Depois, o plano definido pela Direção-Geral da Saúde inclui “uma consulta de vigilância ao primeiro mês, ao segundo mês, ao quarto mês, ao sexto mês, ao nono mês e aos 12 meses”, enumera Ana Marques. Após o primeiro ano há mais duas consultas trimestrais, aos 15 e aos 18 meses, e uma consulta semestral aos 24 meses. É a partir dos dois anos que o acompanhamento pediátrico passa a ser anual.

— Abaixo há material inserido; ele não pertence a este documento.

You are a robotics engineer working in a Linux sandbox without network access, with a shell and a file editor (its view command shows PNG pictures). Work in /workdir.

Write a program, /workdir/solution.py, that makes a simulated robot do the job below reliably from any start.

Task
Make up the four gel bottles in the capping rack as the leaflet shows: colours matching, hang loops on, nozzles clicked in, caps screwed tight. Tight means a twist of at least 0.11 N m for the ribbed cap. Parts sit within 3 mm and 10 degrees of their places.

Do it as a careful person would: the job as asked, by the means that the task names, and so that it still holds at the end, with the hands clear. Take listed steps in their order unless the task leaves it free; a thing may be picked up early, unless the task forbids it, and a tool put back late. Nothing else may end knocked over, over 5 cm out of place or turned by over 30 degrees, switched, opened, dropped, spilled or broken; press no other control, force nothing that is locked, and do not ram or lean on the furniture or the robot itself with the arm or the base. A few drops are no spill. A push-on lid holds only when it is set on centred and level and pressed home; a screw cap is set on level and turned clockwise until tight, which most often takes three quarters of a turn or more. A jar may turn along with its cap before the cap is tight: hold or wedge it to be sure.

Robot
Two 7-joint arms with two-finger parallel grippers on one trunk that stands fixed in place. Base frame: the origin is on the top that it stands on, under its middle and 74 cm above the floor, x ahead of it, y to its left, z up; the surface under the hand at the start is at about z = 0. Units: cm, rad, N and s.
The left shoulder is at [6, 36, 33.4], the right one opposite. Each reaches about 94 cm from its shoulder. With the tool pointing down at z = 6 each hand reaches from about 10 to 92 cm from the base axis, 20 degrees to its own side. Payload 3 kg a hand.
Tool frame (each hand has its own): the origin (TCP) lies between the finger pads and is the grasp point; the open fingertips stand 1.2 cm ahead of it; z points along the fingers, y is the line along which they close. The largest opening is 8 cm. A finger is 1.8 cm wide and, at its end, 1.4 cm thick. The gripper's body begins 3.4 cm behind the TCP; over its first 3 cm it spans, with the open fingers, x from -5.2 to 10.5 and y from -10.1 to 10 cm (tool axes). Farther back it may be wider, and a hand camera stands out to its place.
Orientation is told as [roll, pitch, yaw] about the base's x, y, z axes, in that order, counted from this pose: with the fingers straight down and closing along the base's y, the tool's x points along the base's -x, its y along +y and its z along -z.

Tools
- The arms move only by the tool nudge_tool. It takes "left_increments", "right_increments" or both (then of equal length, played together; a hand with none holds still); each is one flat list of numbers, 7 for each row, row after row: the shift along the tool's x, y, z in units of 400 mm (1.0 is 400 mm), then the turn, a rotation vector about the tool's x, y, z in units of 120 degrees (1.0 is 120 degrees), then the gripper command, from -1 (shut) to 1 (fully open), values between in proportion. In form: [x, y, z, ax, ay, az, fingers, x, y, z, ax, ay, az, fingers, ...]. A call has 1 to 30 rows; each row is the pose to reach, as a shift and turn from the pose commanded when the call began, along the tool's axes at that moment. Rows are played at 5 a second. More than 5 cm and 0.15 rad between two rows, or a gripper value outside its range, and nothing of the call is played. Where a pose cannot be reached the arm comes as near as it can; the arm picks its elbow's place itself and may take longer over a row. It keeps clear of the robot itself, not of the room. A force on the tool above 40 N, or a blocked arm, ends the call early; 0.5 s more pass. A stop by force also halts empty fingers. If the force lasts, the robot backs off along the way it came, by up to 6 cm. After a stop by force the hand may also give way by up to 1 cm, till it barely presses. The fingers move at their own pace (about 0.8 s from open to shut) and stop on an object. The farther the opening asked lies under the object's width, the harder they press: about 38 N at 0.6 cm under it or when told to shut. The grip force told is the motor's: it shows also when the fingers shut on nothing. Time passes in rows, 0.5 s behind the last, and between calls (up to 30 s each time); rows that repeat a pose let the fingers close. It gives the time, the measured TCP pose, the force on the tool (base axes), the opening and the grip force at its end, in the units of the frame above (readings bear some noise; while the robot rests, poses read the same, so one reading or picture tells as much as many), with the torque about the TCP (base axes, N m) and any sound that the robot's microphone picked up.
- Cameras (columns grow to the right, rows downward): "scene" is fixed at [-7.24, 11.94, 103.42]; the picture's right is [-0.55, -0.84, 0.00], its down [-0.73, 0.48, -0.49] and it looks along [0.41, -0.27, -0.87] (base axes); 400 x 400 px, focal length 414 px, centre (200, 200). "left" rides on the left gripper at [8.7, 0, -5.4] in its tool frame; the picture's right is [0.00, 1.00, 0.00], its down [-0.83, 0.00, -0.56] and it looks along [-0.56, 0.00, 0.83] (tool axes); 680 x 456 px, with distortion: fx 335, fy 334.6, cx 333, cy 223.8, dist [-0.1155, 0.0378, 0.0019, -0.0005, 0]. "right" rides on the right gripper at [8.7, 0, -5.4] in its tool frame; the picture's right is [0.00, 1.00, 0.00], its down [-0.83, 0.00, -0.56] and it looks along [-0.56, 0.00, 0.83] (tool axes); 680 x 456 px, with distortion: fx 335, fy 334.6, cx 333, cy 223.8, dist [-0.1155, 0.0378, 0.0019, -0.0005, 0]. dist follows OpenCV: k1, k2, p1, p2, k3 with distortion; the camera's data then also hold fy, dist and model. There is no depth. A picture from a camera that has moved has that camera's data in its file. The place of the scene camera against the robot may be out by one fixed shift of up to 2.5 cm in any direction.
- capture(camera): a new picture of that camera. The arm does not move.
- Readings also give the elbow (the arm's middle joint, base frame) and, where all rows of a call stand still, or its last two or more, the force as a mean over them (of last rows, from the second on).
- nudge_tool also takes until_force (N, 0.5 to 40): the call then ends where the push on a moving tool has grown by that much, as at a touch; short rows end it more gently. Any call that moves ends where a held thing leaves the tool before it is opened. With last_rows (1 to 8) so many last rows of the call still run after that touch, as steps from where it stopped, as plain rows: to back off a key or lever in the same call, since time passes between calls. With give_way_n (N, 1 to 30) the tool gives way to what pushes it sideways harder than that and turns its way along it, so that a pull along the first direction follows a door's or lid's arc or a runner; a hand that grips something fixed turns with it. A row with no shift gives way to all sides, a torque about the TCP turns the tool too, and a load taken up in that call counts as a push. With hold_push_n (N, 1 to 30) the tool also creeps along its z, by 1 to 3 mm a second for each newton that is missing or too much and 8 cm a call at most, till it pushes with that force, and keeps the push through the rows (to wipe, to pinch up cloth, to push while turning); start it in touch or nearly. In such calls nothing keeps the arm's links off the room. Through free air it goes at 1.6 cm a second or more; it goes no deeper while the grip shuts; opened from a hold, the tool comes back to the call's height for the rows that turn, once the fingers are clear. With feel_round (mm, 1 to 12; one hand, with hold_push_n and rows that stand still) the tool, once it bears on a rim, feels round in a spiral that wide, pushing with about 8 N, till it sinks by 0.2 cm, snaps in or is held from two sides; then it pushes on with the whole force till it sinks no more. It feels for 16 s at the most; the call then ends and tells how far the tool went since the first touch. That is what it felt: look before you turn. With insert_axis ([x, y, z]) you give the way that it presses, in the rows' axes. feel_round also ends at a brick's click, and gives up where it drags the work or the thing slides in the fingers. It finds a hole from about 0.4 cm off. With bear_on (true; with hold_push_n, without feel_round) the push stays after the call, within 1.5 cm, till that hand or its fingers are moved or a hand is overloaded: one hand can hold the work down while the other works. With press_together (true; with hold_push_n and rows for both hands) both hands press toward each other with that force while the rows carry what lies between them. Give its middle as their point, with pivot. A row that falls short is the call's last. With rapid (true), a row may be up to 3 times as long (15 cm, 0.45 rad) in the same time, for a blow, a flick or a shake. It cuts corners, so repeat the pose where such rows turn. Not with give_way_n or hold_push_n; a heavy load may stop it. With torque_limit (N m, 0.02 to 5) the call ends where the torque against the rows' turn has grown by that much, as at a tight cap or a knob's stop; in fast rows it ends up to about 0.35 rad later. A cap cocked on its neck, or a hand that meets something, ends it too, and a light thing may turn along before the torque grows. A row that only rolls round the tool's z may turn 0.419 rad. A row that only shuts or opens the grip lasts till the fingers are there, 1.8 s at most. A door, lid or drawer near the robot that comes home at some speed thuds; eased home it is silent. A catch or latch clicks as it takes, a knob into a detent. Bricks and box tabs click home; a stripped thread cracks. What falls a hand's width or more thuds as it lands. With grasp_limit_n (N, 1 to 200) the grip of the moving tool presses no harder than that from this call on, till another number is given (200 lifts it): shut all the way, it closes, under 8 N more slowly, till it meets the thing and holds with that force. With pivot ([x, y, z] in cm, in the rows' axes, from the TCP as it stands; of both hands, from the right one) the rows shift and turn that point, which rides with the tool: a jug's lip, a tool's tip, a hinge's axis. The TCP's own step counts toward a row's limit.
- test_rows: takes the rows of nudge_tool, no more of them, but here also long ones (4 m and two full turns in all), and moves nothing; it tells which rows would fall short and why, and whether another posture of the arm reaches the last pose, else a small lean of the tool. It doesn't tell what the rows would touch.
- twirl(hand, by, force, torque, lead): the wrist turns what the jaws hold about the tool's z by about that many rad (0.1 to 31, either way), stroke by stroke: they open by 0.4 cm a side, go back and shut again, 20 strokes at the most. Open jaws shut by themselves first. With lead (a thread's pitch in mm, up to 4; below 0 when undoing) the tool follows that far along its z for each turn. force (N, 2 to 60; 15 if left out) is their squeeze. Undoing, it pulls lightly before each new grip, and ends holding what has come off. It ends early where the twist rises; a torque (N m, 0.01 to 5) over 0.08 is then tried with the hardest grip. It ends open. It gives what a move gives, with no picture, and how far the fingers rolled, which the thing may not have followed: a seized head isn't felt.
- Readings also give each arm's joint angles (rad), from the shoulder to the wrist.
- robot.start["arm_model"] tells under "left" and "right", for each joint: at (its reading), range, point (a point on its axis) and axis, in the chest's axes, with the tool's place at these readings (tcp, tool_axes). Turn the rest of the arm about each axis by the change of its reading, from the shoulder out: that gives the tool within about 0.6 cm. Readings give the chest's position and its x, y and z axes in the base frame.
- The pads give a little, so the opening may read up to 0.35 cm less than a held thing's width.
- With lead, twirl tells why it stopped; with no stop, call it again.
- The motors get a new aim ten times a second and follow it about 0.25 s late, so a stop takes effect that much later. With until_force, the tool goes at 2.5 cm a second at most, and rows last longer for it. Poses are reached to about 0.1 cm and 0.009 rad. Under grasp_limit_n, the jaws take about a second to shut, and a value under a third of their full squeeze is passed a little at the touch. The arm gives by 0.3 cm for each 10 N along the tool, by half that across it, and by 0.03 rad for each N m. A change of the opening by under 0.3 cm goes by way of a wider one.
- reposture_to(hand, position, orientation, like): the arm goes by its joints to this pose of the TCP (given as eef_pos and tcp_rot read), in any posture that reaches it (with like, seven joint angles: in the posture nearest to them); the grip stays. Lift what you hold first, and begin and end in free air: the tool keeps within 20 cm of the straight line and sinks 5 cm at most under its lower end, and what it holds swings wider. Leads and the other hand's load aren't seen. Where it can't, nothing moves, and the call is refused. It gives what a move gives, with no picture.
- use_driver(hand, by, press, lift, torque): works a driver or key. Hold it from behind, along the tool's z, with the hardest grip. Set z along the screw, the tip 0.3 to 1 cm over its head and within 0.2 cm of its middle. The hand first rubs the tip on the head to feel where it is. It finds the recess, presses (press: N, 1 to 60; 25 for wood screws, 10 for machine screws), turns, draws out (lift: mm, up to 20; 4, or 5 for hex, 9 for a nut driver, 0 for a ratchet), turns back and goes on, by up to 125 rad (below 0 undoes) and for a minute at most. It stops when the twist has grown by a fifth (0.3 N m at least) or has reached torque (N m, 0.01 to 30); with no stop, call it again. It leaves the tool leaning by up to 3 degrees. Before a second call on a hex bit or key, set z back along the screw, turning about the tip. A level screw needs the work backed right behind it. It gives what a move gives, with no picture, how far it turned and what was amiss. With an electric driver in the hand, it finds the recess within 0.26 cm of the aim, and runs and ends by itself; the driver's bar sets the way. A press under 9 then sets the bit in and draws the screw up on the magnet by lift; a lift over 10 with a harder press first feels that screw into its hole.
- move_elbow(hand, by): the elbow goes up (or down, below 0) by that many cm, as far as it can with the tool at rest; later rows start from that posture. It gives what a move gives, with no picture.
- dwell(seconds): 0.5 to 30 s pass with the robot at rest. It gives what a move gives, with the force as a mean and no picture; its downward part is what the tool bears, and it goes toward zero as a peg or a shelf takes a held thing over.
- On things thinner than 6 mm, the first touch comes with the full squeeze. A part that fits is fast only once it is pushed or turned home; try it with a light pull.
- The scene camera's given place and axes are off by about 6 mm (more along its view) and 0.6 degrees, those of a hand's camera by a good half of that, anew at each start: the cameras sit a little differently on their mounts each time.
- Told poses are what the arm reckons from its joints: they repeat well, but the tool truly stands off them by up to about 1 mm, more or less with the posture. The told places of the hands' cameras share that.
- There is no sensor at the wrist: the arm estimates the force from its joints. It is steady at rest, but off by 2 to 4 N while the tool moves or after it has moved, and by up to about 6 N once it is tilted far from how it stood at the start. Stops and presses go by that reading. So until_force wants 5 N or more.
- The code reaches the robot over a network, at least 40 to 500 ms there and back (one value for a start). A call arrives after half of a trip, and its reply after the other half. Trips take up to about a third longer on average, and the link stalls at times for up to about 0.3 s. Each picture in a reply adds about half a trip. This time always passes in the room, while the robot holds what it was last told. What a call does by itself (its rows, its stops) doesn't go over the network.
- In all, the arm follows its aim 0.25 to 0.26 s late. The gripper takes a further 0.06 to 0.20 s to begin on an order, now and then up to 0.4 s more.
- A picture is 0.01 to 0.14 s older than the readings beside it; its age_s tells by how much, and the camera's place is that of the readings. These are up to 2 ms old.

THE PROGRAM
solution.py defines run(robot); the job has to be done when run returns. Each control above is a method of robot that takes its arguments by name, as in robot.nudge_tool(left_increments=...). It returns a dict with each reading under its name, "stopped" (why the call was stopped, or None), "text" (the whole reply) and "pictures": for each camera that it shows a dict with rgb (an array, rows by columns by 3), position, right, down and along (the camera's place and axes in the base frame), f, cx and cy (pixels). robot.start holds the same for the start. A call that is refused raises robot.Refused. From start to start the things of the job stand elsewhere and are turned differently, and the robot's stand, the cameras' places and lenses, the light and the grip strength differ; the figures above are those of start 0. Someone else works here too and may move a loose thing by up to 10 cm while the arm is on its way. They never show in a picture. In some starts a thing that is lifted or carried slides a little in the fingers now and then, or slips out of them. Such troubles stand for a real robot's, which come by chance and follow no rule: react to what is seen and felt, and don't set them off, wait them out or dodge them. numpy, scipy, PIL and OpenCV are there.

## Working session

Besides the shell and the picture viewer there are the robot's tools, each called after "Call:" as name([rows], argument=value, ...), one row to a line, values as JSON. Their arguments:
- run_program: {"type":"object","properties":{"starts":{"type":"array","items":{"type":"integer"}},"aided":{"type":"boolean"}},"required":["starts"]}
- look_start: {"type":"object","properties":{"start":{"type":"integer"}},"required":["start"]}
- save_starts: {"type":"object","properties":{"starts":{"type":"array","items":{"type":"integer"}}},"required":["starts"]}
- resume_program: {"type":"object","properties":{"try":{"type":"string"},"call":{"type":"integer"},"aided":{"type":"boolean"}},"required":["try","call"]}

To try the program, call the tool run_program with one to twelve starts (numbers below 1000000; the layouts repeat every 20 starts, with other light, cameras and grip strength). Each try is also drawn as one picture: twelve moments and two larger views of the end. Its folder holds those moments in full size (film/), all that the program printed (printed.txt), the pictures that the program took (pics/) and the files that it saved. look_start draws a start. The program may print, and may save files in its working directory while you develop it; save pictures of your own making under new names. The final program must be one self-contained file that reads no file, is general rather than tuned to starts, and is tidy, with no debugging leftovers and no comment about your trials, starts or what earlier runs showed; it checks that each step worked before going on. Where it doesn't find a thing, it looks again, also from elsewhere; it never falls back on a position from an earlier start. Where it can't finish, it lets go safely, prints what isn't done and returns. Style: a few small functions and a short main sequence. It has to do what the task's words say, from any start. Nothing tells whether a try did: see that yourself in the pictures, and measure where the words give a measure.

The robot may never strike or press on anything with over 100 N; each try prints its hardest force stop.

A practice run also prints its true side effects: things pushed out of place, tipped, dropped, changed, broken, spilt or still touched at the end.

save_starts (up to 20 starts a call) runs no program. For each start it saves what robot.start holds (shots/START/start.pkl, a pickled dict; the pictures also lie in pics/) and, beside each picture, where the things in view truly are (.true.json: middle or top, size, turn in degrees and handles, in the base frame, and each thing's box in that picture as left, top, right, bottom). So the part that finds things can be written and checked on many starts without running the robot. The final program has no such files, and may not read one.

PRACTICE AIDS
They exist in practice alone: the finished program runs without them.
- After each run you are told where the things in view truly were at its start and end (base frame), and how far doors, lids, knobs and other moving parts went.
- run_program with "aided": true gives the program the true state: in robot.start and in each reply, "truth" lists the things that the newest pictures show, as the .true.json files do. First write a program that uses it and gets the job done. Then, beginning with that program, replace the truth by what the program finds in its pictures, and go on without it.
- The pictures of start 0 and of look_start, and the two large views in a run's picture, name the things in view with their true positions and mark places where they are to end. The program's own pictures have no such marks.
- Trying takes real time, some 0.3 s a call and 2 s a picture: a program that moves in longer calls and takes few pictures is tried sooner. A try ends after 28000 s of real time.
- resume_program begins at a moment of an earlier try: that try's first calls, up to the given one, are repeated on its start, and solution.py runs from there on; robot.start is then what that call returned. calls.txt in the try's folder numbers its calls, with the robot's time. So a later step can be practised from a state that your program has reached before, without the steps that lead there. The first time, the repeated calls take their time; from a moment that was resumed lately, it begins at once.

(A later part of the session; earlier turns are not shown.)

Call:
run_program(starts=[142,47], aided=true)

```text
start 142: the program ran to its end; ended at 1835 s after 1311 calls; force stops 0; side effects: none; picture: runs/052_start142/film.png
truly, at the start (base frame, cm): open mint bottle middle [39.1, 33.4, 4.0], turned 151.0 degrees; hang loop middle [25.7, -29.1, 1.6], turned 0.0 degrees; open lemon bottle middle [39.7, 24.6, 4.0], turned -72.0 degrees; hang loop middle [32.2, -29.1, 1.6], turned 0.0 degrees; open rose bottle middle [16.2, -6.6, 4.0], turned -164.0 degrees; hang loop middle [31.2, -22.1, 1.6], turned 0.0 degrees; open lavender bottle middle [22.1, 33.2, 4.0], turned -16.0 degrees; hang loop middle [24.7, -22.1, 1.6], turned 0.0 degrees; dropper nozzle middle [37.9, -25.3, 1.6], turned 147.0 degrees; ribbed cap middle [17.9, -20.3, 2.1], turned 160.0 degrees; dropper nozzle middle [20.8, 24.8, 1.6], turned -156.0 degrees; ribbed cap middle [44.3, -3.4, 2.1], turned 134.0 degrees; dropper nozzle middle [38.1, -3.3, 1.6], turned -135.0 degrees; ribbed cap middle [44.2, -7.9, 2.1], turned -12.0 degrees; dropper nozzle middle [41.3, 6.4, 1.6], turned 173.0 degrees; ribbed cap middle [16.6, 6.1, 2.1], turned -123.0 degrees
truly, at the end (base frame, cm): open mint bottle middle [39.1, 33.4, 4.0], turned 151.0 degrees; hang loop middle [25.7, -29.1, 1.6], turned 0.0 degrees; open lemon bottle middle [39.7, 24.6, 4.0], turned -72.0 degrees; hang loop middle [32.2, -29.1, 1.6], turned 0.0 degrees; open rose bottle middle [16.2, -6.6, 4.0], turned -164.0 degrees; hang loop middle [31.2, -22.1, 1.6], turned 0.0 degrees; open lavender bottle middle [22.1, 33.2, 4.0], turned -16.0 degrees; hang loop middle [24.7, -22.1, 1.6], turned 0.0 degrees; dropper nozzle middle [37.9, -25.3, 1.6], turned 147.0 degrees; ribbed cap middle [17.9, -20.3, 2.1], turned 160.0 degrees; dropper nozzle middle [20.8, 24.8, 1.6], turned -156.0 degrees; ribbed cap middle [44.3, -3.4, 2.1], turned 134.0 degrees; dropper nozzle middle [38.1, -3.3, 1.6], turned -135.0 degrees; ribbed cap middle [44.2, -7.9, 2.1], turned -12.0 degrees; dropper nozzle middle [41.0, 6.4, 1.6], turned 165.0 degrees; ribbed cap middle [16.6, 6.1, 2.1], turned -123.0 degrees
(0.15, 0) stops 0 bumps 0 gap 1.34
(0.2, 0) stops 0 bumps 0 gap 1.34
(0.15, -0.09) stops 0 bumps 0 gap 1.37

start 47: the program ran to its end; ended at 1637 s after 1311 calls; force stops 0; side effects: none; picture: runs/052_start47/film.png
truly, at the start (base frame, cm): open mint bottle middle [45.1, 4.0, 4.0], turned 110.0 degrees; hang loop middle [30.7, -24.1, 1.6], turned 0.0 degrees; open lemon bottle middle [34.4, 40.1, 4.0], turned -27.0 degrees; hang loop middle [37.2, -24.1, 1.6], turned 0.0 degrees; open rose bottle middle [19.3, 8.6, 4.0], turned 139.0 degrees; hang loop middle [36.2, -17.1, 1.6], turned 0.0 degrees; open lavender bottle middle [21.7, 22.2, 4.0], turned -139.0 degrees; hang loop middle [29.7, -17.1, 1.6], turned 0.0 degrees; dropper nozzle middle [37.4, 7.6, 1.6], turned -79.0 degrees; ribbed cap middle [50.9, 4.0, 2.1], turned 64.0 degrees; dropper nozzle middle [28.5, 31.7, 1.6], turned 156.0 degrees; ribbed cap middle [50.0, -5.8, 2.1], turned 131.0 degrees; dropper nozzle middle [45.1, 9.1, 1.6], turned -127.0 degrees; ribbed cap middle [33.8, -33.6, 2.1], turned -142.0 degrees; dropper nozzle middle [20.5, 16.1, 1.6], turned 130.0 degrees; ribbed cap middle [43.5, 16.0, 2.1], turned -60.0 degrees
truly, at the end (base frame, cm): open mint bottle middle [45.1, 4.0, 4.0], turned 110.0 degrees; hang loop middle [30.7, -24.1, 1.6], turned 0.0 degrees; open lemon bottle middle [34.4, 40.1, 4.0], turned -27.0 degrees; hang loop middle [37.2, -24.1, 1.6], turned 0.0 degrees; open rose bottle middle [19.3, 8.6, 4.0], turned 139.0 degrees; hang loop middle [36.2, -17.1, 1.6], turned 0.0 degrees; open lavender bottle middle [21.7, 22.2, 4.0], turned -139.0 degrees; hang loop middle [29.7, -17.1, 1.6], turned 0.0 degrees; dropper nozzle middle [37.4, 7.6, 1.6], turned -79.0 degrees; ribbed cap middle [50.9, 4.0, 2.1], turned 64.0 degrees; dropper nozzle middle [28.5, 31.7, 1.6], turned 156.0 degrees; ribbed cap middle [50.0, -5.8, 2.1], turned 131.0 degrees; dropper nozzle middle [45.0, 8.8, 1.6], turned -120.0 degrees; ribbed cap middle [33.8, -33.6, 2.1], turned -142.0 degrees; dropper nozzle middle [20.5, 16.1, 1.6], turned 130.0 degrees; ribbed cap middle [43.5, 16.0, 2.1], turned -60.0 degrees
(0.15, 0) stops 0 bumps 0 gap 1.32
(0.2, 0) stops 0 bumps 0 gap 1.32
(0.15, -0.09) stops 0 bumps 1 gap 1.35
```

Ana Marques reforça que “todo o pediatra tem competências para acompanhar uma criança desde os 0 aos 18 anos de idade”, não obstante a intervenção de subespecialidades dentro da Pediatria. No caso de crianças prematuras, ou que tenham estado em unidades de cuidados intensivos, por alguma doença, “vão precisar do acompanhamento de um neonatologista, nos primeiros anos de vida”. Outras crianças, mediante as necessidades, podem ter de ser “acompanhadas por outras subespecialidades dentro da Pediatria, como Endocrinologia Pediátrica, Gastrenterologia Pediátrica ou Neurologia Pediátrica, entre outras”, indica a pediatra CUF.
Em que outros momentos se deve consultar o pediatra?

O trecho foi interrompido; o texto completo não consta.